Add the catalyst and wait for another 20 minutes. When set, the alignment phantom is ready for use or storage in an airtight container. Prepare the setup for the experiment.

For this, have an acrylic water tank with 4.5 liters of de-ionized, de-gassed water. At one end of the tank, place an acoustic absorber. Next, turn attention to the high intensity focused ultrasound transducer.

Mount it and it's co-aligned broadband hydrophone on a three-axis micrometer stage. Fully submerge the transducer and hydrophone in the tank to face the absorber. Connect the transducer to an impedance matching circuit that will allow it to be driven at its third harmonic.

This circuit is connected directly to the output of an RF power amplifier, which has a digital function generator as its input. The function generator is programmed remotely. After calibration, get an alignment phantom to continue setting up.

The phantom should be in a 3D printed holder and mounted on an automated 3D stage. Position the phantom so the magnetic target is at the approximate focal peak of the transducer. Now, connect the hydrophone directly to the data acquisition card.

Use the transducer and hydrophone to pulse echolocate the alignment target. Send a three microsecond, 10-cycle burst, and view the detected signal in real time on the computer. Adjust the transducer's micrometer stage to change the time of flight and signal amplitude.

The system is aligned once the time of flight is 85 microseconds and the signal amplitude is maximized. Next, connect the broadband hydrophone directly to a five megahertz high-pass filter. Send the signal through a 40-decibel pre-amplifier and then to a data acquisition card.

Now, set up laser illumination for the sample. Synchronize a 532 nanometer pulse laser with the function generator by a TTL digital delay pulse generator. Use the laser to pump an optical parametric oscillator.

Couple its output in the phantom with a two-millimeter fiber bundle. At the tank, mount this fiber on a micrometer stage. Position the fiber in front of the phantom at an angle of 45 degrees from the acoustic axis.

For alignment, use visible light. Position the beam to have the alignment target at the center of a 15-millimeter laser spot. Finally, position a digital microscope and a white light source on opposite sides of the water tank.
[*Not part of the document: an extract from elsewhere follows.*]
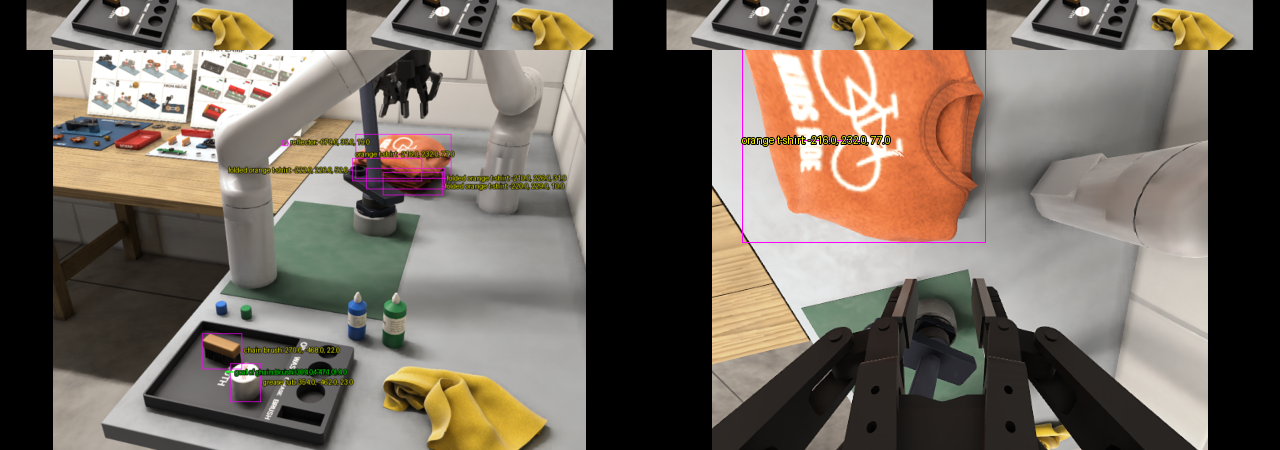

Mount the microscope on a micrometer stage. Position it to have the alignment target in focus in its field of view. Ensure the correct phantom is in place.

In this case, the appropriate tissue phantom replaces the alignment phantom. Tune the laser wavelength to the nanoparticle's surface plasmon resonance. At the control computer, set the transducer to produce a 10-cycle burst, and to set the laser fluence.

Target the focal peak of the high intensity focused ultrasound burst 10 millimeters deep and at 13 unique locations in the vertical direction spaced by five millimeters. Ensure that a tissue phantom is in place in the tank. Then, with the software, set the fluence and continuous wave exposure parameters.

Use the microscope to record thermal lesion formation as the high intensity focused ultrasound with a chosen peak negative pressure is directed at one location. These data are detector voltage versus time for short, high intensity focused ultrasound exposure for different phantoms under different conditions. In these data sets, the phantoms were also exposed to laser illumination.

However, one phantom did not have nanorods and one phantom did. In these data sets, both phantoms had nanorods, but one was exposed to laser illumination and the other phantom was not. This demonstrates that broadband emissions are detected only when nanoparticles, ultrasound exposure, and laser illumination are all present.

This microscope video provides an example of the formation of thermal and cavitation lesions in a gel phantom with nanorods exposed to high intensity focused ultrasound and laser illumination. While attempting this procedure, it is important to remember to wear suitable personal protective equipment when handling the chemicals and ensure correct eye protection is used when using the laser. After its development, this technique could pave the way for researchers in the field of high intensity focused ultrasound therapy to explore using molecular targeted nanoparticles to enhance cancer treatments through targeted and fast thermal ablations.